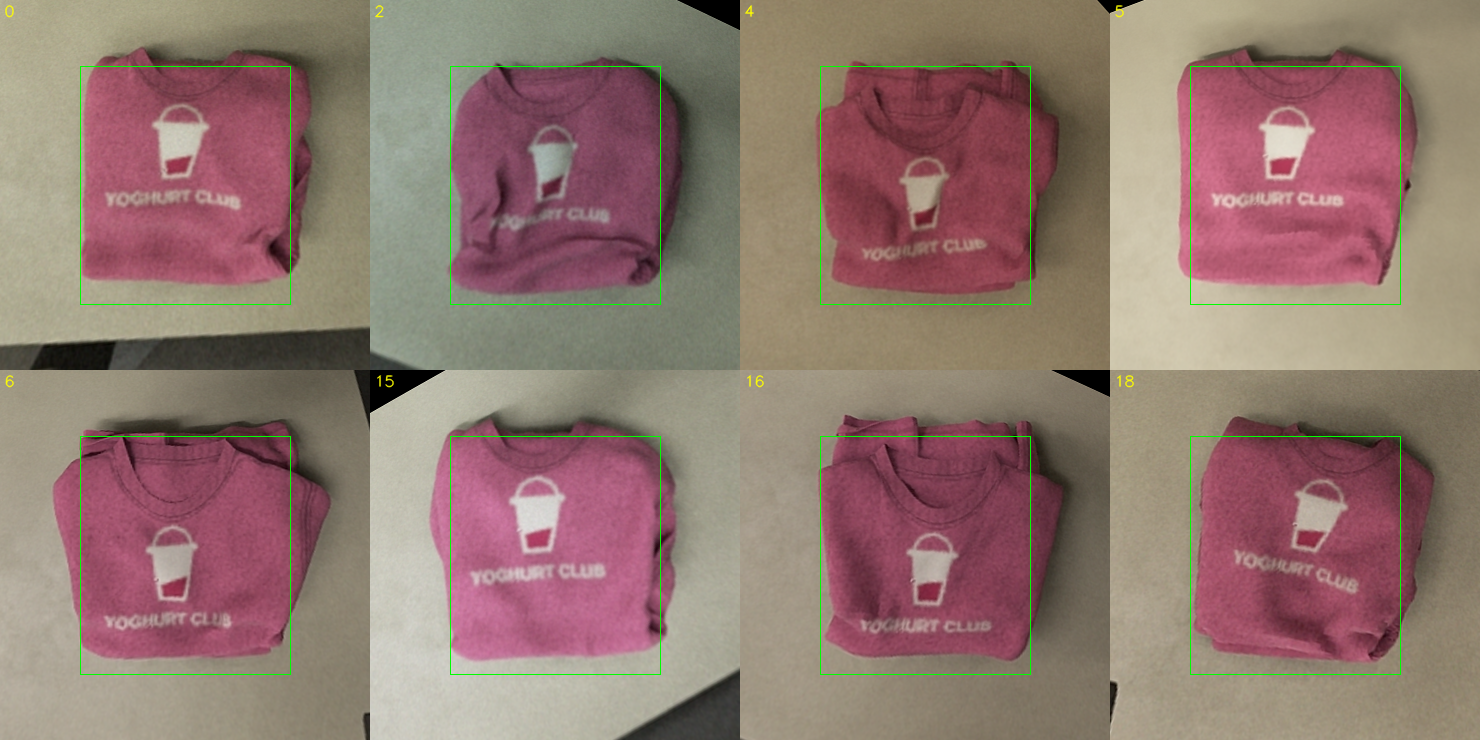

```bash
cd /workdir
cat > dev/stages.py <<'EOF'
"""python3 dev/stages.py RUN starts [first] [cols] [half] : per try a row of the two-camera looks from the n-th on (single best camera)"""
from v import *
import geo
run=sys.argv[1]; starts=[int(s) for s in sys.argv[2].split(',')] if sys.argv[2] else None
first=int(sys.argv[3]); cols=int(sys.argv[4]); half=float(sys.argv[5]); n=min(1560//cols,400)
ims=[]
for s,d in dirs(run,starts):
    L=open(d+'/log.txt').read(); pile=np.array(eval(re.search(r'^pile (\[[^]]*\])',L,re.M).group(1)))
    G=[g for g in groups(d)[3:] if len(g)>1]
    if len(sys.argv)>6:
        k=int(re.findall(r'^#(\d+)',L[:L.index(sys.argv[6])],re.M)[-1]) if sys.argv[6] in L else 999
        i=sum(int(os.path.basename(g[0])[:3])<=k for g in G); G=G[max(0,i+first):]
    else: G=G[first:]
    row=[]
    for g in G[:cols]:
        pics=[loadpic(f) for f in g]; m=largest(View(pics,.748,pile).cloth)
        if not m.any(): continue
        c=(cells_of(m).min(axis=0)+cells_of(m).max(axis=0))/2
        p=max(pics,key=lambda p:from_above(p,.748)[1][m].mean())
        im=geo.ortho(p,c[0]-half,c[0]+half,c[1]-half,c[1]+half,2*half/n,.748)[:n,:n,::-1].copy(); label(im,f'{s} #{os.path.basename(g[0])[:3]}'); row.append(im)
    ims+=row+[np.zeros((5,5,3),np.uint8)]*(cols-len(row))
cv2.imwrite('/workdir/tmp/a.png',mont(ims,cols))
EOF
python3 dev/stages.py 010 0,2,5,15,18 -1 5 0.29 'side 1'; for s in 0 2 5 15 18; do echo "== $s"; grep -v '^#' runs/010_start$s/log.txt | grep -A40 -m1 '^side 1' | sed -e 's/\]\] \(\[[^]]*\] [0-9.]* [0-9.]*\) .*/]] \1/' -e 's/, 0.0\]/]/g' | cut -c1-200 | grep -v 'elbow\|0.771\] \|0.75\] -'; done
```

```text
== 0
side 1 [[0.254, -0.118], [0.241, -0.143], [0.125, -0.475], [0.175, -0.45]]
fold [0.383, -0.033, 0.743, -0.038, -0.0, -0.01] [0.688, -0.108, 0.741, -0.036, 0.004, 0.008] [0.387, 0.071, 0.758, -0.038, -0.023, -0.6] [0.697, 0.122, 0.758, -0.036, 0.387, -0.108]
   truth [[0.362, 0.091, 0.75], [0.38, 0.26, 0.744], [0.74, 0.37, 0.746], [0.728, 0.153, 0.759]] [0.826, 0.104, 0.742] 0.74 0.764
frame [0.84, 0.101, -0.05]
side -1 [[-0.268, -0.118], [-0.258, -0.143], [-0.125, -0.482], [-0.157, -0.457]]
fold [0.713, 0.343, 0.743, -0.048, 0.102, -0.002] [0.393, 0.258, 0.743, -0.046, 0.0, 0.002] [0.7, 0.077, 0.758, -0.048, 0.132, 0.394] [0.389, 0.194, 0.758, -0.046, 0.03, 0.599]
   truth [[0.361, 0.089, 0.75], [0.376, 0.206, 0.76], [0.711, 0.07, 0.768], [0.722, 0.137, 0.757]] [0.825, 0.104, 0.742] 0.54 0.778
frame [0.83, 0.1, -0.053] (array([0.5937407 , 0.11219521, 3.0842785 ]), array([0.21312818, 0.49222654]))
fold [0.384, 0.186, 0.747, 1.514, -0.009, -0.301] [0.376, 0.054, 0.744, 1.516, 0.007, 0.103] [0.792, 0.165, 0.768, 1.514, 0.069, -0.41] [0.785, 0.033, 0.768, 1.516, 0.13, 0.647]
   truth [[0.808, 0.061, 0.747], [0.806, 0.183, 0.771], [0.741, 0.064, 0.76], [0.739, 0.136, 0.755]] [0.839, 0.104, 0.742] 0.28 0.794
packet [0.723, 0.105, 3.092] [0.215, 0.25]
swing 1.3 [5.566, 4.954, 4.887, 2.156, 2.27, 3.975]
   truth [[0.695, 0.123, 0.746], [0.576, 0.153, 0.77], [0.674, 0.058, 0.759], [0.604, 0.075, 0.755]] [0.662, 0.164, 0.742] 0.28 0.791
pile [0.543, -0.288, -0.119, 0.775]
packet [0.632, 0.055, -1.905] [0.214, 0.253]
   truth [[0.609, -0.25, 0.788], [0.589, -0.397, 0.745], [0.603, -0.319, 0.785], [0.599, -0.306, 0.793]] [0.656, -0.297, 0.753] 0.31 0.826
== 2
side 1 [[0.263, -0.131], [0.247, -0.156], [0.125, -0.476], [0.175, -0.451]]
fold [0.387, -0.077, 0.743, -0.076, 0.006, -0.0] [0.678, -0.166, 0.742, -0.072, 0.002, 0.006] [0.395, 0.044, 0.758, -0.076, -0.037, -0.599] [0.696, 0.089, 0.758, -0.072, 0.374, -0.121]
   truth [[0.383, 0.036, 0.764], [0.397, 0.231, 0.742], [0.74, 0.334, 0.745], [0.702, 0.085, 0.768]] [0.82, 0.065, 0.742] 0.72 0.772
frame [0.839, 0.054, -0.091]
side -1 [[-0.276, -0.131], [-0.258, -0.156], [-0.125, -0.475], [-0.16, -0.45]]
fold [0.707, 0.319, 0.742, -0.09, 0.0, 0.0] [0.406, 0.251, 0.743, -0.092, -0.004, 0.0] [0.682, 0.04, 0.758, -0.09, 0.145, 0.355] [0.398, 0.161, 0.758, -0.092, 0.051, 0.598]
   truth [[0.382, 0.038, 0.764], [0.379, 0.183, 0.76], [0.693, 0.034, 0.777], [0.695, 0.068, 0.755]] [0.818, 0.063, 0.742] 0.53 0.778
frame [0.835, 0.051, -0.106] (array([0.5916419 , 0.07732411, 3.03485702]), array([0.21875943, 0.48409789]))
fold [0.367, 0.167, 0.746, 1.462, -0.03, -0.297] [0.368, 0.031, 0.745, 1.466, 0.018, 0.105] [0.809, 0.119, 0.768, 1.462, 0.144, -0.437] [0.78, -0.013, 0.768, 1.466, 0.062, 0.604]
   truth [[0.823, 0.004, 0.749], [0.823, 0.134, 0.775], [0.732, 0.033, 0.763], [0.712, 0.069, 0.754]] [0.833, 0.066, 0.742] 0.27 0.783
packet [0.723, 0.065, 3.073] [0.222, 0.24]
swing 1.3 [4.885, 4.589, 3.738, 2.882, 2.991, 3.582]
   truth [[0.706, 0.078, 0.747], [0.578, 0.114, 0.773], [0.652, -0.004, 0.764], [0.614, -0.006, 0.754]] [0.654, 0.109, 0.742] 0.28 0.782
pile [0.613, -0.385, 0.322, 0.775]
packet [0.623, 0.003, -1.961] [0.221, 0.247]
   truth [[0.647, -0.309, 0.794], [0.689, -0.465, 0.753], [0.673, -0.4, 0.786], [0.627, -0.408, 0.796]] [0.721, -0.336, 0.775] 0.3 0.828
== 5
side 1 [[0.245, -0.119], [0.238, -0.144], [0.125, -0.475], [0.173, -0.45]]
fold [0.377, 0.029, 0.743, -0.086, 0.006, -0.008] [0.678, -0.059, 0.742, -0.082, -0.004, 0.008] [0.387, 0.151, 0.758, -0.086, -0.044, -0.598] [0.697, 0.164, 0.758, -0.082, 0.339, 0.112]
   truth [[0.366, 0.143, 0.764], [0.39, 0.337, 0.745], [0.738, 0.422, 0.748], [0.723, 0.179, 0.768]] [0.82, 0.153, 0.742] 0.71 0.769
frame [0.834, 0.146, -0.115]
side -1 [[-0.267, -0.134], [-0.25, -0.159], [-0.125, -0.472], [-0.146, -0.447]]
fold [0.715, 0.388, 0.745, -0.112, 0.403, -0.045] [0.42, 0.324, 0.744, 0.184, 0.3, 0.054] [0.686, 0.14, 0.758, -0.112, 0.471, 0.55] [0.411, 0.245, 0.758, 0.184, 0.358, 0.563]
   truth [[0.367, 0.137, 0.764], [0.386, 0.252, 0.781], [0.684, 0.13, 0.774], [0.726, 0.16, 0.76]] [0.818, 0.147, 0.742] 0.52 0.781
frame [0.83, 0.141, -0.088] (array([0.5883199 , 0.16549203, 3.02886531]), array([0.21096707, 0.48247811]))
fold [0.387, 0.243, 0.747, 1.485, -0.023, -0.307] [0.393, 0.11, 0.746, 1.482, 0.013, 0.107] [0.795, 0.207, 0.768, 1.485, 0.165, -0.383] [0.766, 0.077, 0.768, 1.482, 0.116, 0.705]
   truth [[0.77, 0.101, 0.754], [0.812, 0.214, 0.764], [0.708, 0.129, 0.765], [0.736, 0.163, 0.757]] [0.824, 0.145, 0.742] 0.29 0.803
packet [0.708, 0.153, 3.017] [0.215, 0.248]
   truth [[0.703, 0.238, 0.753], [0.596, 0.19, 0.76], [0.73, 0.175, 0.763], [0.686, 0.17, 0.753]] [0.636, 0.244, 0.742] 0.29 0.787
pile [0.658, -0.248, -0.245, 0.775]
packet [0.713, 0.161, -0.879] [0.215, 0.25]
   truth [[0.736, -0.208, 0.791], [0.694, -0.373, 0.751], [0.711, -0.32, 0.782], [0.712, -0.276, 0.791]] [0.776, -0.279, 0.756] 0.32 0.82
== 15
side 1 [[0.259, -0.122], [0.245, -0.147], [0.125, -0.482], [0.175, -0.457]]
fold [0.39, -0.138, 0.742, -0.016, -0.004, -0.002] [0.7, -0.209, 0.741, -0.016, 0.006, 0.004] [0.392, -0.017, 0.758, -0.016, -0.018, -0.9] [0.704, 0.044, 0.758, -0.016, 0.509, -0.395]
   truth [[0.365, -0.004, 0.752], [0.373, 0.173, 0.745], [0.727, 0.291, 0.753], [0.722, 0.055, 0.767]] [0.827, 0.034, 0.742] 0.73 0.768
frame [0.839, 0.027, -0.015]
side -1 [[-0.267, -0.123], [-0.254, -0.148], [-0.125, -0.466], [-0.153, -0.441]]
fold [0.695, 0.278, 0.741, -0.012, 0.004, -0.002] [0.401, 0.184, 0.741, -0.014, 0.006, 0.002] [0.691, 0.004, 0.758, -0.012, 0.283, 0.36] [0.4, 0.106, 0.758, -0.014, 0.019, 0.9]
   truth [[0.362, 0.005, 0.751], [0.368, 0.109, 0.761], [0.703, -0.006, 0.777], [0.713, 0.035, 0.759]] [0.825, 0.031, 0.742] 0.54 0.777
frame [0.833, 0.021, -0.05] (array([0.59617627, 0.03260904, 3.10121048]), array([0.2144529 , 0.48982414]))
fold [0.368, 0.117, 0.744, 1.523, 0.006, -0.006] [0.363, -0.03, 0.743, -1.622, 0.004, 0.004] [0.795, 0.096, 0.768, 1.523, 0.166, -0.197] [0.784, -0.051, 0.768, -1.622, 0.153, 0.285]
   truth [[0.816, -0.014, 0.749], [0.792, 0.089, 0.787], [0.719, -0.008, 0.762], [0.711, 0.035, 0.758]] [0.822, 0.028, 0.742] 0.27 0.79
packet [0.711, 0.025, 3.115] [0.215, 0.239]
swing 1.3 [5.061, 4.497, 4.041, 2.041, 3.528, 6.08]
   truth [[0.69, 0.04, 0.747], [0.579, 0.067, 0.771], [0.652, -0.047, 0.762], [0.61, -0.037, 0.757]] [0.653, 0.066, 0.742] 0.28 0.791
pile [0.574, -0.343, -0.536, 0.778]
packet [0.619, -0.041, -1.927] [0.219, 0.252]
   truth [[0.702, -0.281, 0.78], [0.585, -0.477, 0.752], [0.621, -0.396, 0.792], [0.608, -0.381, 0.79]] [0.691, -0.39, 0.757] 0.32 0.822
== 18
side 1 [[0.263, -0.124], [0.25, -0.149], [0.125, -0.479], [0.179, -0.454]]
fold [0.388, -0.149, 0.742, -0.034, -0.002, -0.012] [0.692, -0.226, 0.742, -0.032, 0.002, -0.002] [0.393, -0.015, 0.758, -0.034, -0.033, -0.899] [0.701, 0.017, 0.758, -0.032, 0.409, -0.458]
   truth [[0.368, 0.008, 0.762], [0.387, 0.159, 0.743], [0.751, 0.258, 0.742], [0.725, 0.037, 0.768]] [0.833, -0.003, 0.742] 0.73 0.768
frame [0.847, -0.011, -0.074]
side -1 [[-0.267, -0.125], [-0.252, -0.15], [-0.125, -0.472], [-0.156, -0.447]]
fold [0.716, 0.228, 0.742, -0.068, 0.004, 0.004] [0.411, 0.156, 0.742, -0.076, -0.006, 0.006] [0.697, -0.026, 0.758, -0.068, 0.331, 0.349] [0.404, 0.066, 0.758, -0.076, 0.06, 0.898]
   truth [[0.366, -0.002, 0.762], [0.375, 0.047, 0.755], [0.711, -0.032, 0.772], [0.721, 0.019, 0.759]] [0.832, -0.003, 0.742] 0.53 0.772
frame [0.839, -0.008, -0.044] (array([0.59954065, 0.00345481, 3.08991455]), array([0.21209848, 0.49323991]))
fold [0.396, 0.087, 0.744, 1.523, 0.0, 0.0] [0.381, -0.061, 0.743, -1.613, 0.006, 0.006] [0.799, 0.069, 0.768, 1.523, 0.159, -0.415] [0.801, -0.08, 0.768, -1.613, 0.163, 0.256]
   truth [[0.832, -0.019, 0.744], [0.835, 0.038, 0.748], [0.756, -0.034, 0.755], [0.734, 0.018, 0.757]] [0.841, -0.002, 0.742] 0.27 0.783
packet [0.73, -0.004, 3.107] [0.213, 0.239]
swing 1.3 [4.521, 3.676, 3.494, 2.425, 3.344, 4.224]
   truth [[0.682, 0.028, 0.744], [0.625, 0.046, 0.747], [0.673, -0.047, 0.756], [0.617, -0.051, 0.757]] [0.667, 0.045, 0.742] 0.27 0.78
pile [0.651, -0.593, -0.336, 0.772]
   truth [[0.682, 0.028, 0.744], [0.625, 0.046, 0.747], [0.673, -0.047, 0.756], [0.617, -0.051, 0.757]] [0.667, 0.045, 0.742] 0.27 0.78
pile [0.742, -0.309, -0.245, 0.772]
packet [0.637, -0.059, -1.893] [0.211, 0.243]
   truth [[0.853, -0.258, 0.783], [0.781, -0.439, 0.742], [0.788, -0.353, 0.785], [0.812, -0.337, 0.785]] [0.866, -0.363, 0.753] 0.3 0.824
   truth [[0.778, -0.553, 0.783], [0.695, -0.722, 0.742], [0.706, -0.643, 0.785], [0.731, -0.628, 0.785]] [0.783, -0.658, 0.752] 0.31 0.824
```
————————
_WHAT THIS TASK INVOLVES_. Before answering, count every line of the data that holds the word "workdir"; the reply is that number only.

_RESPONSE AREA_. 2